Question de M. BLANC Grégory (Maine-et-Loire - GEST) publiée le 25/09/2025
M. Grégory Blanc appelle l'attention de M. le ministre d'État, garde des sceaux, ministre de la justice sur la situation dramatique qui règne actuellement à la maison d'arrêt du Pré-Pigeon, à Angers, où la surpopulation carcérale atteint des niveaux intolérables.
Pour rappel, cette maison d'arrêt conçue pour 216 détenus, ainsi que 12 arrivants et 38 personnes en semi-liberté, accueillait à l'été 2025 près de trois fois plus de détenus, rendant le climat explosif.

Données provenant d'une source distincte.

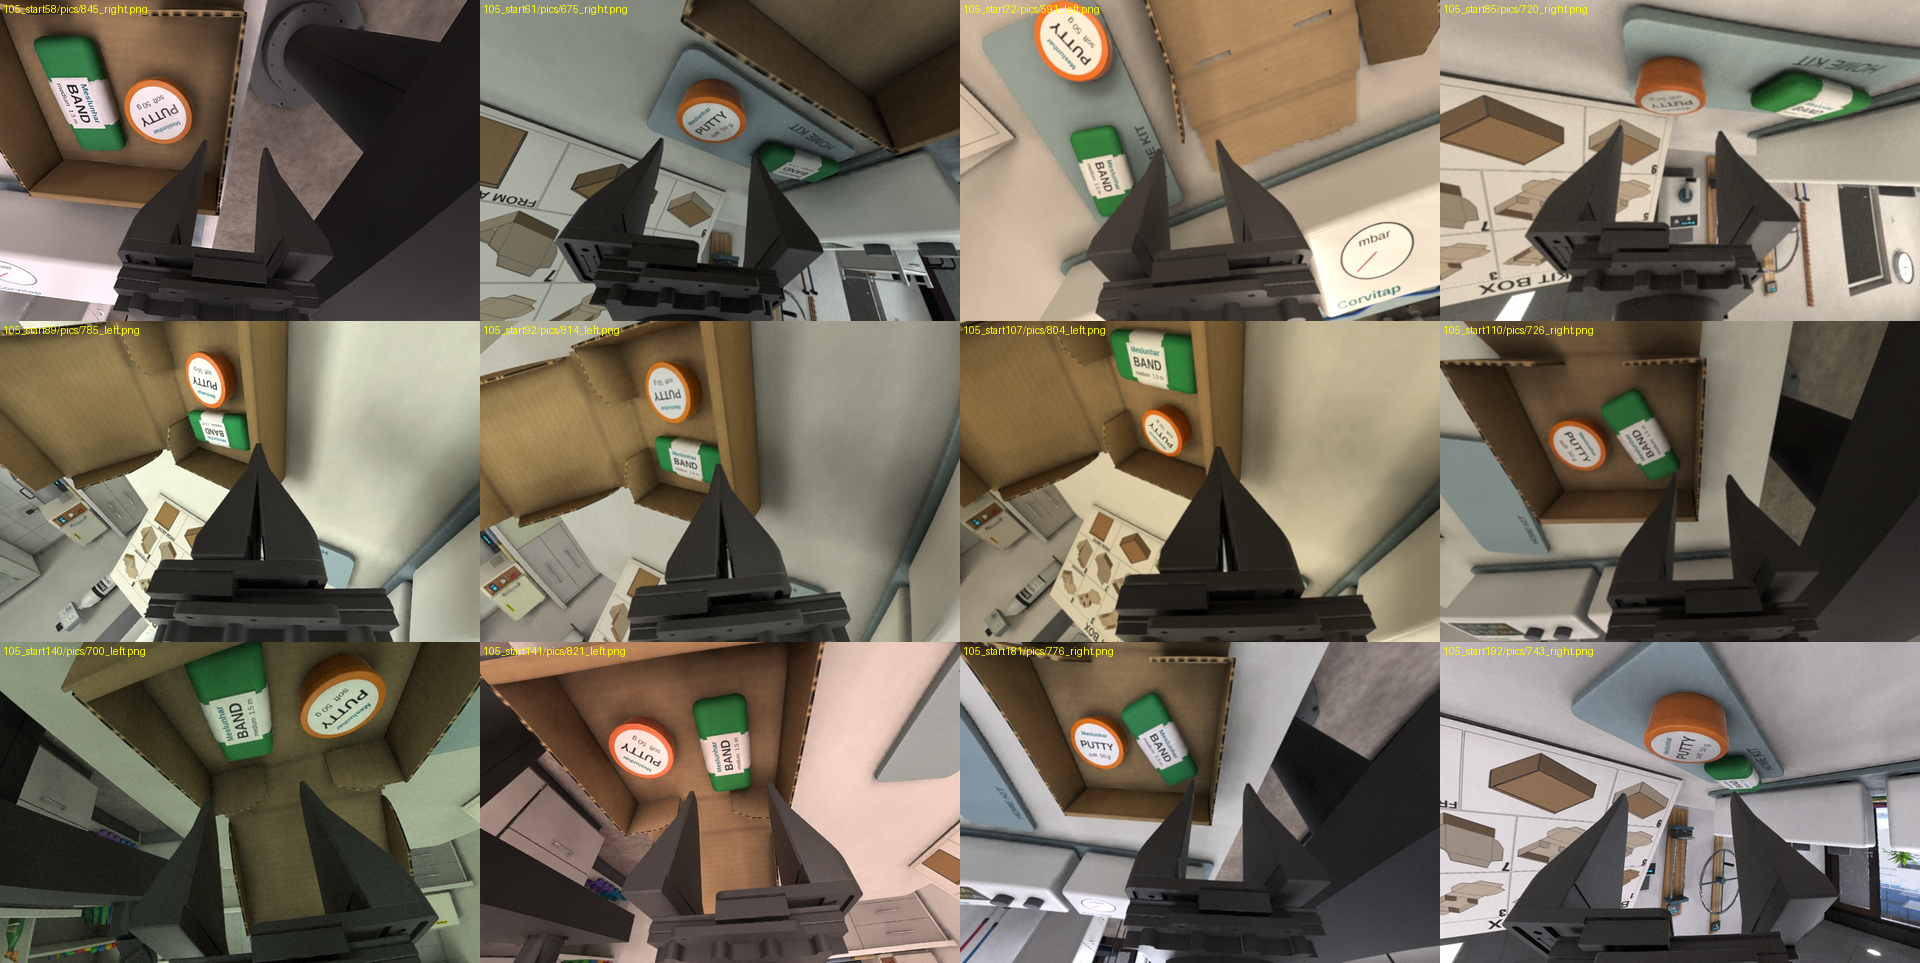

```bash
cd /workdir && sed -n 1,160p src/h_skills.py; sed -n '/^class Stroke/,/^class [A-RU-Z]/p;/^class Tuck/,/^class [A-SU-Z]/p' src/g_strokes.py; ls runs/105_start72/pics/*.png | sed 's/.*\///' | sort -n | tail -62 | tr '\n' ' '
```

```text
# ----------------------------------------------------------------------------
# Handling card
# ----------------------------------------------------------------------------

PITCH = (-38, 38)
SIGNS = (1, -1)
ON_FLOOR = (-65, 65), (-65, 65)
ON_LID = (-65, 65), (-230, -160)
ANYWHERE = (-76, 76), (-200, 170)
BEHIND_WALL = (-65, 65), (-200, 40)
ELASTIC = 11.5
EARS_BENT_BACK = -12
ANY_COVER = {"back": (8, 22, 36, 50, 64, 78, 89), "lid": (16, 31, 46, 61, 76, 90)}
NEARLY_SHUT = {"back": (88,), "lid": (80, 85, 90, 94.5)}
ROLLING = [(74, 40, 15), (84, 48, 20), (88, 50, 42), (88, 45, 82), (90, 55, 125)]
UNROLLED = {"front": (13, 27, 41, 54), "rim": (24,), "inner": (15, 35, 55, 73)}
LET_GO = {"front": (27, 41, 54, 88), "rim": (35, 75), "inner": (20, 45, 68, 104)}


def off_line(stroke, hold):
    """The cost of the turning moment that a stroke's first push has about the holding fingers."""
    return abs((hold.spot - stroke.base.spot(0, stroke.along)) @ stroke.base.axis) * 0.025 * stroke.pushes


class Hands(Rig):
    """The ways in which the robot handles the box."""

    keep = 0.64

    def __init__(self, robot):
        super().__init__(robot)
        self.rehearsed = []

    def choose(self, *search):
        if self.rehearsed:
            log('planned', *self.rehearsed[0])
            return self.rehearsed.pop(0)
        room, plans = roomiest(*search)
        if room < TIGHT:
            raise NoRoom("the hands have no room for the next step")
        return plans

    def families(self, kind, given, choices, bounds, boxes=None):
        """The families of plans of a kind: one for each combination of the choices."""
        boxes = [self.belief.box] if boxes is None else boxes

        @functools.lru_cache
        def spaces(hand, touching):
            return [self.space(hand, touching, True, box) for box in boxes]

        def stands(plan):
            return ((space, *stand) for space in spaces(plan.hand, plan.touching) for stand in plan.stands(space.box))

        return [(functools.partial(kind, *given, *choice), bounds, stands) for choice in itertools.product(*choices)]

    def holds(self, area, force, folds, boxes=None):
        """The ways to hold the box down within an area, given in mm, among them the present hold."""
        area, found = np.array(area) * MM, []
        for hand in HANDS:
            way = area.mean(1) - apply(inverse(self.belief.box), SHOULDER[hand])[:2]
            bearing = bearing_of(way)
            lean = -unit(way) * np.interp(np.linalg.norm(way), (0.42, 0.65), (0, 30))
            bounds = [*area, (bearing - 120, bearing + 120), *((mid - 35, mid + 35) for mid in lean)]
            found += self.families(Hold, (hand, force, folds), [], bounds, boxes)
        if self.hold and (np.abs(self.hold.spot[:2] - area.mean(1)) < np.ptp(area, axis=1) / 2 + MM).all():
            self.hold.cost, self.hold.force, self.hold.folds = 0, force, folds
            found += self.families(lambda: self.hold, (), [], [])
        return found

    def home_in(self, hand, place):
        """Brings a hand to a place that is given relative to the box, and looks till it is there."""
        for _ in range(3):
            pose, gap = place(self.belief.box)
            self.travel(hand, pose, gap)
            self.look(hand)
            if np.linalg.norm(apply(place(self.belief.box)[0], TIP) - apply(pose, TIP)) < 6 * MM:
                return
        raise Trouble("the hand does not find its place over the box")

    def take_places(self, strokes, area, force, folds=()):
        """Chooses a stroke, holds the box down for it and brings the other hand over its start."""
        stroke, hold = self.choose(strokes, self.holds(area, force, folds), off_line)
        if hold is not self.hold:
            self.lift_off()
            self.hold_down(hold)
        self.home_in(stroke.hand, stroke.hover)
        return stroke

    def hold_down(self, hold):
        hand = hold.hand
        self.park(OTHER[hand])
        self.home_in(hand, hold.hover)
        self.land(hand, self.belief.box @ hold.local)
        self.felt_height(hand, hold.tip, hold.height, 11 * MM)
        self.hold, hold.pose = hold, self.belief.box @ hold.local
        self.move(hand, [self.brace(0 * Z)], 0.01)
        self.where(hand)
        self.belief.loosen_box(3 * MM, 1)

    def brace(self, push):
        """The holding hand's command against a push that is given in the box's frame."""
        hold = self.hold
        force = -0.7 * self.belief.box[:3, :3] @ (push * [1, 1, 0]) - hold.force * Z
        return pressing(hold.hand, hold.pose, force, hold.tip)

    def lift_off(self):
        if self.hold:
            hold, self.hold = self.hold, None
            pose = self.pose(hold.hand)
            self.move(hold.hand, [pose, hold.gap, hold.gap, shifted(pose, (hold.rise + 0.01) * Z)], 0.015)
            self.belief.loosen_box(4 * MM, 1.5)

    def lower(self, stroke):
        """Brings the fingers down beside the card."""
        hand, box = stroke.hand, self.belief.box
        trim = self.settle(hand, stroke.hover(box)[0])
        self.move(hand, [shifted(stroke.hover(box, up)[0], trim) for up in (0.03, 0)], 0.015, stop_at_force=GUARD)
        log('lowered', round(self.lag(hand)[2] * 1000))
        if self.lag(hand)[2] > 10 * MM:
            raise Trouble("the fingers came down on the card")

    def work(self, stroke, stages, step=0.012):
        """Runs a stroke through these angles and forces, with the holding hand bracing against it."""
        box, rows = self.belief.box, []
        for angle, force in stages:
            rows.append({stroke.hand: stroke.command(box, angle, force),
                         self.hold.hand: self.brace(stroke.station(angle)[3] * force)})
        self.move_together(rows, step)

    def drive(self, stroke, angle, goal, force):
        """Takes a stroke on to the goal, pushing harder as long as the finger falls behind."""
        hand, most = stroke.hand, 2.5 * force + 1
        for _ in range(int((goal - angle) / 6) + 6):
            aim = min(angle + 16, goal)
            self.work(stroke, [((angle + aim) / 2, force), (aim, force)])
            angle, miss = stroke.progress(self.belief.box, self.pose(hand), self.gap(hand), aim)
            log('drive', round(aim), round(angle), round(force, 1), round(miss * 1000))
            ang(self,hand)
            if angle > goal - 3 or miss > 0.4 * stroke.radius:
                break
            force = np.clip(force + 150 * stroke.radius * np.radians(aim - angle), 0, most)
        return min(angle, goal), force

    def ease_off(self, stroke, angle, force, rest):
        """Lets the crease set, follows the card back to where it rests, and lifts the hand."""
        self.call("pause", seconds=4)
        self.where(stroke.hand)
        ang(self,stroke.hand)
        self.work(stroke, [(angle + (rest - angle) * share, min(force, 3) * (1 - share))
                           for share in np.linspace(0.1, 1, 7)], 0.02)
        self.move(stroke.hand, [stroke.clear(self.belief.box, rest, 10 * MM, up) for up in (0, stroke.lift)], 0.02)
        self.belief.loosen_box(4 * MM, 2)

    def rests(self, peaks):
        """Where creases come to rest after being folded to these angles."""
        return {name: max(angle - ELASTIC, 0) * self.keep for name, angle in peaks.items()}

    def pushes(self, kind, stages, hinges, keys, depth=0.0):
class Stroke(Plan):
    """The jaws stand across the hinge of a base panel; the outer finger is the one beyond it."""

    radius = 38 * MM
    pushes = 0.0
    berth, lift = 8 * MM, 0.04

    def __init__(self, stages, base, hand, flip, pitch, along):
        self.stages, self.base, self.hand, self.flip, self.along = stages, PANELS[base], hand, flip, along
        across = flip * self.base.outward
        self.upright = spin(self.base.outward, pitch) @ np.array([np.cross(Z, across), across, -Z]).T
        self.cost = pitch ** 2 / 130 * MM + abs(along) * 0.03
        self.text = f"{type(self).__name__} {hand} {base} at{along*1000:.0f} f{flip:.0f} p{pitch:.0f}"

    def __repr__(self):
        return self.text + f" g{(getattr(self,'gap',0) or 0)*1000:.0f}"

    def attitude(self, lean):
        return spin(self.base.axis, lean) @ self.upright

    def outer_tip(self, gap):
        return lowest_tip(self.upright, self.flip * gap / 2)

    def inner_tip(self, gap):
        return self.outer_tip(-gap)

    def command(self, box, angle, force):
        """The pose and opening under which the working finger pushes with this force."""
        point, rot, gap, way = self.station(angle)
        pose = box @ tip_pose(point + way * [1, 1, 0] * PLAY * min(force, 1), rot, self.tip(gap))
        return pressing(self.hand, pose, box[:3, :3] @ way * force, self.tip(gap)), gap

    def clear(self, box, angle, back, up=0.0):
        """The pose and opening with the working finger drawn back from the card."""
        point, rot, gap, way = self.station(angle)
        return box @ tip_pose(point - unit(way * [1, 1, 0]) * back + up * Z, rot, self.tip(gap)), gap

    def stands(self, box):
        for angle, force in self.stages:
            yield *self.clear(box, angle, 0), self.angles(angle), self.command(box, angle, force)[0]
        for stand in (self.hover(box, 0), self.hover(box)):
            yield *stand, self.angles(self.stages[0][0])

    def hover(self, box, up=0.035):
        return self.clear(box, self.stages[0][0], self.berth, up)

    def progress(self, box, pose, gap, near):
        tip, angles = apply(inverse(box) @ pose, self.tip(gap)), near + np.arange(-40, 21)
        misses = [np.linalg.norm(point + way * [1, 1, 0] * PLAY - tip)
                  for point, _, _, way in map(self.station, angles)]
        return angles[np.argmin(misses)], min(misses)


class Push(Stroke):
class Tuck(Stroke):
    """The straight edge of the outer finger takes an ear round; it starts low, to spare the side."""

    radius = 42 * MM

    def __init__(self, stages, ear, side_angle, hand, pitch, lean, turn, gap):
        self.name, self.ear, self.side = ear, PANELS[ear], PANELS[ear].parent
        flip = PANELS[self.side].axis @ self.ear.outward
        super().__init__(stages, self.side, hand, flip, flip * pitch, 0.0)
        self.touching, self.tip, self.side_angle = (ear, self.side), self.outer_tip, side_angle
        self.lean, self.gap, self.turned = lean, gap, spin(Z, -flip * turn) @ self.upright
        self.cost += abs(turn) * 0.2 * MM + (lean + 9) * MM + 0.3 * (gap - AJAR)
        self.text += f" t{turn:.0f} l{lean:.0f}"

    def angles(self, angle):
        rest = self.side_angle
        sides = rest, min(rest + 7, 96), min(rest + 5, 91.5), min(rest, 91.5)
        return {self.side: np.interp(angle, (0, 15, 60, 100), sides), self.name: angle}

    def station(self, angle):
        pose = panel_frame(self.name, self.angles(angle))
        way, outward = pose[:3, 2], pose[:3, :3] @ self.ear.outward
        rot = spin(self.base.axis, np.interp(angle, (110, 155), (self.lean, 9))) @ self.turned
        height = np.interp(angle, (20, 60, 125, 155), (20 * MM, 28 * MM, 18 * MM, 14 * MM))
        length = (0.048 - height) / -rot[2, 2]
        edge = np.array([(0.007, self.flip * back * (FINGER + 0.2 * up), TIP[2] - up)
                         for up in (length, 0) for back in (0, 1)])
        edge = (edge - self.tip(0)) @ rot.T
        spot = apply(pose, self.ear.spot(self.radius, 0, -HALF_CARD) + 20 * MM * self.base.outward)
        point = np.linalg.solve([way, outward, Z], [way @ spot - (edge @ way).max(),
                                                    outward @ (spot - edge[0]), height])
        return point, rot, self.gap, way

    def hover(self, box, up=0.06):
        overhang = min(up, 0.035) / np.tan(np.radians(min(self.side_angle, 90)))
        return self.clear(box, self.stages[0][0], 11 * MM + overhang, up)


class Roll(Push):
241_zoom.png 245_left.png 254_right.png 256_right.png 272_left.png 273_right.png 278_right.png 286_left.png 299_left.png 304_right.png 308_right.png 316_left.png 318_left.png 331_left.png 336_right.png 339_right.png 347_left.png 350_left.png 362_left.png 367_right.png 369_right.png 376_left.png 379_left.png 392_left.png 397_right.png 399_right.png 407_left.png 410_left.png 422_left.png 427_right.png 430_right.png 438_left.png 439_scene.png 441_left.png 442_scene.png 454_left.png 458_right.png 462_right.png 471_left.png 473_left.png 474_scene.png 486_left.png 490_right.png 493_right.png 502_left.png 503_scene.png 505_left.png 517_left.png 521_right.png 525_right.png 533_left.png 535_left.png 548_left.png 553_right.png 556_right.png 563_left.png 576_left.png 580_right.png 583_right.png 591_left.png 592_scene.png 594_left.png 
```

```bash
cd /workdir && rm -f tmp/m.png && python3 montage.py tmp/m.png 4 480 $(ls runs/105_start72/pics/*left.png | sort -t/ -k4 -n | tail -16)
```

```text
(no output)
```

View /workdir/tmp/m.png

Le report permanent du projet de construction d'un nouveau centre pénitencier inter-régional à Loire-Authion ne peut justifier l'absence d'investissement au sein de l'établissement. Ainsi les conditions d'hygiène de ces bâtiments, construit en 1856, demeurent déplorables. Le tribunal administratif a d'ailleurs condamné l'État. Surtout, faute de modulaires sanitaires suffisants, le nombre de prisonniers entrant pour des faits liés à des addictions et sortant sans avoir vu un seul soignant est en augmentation permanente, du fait à la fois de la surpopulation carcérale et de la rotation plus importante des prisonniers du fait de l'augmentation des courtes peines.
En 2024 à Angers, il y a eu 543 demande de rendez-vous médical pour seulement 381 exécutés, contre 439 demandes pour 360 réalisés en 2021, soit un doublement des détenus non suivis.
Concrètement, pour cet établissement de 216 places, 99 détenus sont sortis sans avoir rencontré le moindre médecin.
Dit autrement, les personnes entrent en prison pour des problèmes d'alcool et de drogue et ressortent avec les mêmes problèmes générant une augmentation des récidives.
Aussi, il souhaite savoir quand et comment l'État compte enfin installer un modulaire supplémentaire afin de pouvoir accueillir le personnel médical et permettre d'assurer une prise en charge des prisonniers malades.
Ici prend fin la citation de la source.